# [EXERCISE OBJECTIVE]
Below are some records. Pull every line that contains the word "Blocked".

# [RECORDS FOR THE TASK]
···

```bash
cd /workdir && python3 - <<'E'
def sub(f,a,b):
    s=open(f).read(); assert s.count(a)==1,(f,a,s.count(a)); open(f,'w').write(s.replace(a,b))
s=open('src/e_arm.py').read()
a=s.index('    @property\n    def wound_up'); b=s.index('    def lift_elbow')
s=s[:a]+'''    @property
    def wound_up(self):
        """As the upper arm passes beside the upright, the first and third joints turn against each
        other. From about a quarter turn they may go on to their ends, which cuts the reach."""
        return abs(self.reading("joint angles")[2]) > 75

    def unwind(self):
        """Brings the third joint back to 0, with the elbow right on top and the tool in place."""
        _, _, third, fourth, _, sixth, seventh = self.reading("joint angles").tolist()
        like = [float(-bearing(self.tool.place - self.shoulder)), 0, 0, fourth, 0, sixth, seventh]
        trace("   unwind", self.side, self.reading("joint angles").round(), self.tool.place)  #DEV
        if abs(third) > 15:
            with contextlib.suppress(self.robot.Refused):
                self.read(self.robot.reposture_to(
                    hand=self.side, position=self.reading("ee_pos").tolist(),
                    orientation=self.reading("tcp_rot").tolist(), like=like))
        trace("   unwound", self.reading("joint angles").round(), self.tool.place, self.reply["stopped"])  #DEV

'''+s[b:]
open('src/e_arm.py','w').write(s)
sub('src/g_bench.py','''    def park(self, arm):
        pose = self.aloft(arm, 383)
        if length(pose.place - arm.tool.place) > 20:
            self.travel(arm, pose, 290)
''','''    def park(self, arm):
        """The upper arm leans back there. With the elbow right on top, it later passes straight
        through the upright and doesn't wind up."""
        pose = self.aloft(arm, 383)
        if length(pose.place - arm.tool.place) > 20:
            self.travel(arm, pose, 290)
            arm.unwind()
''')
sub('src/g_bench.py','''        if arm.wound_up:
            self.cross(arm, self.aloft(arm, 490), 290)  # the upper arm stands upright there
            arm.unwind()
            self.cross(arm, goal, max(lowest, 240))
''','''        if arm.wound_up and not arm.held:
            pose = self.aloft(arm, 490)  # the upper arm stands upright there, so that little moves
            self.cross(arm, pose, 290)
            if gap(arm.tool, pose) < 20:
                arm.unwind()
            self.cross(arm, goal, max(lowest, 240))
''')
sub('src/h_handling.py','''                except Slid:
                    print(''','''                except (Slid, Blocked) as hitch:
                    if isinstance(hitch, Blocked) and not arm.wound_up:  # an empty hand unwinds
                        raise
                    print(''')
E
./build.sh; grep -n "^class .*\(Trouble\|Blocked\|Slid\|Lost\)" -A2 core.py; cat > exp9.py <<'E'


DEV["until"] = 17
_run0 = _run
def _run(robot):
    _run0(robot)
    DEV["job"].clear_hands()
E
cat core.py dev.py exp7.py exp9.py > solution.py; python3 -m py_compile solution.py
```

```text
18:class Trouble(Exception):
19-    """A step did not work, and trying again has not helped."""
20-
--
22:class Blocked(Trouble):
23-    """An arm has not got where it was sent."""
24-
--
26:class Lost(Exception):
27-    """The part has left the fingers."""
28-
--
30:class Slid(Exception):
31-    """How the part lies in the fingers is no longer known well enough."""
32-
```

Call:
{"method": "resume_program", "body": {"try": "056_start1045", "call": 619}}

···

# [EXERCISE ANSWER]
                    print(''','''                except (Slid, Blocked) as hitch:
                    if isinstance(hitch, Blocked) and not arm.wound_up:  # an empty hand unwinds
./build.sh; grep -n "^class .*\(Trouble\|Blocked\|Slid\|Lost\)" -A2 core.py; cat > exp9.py <<'E'
22:class Blocked(Trouble):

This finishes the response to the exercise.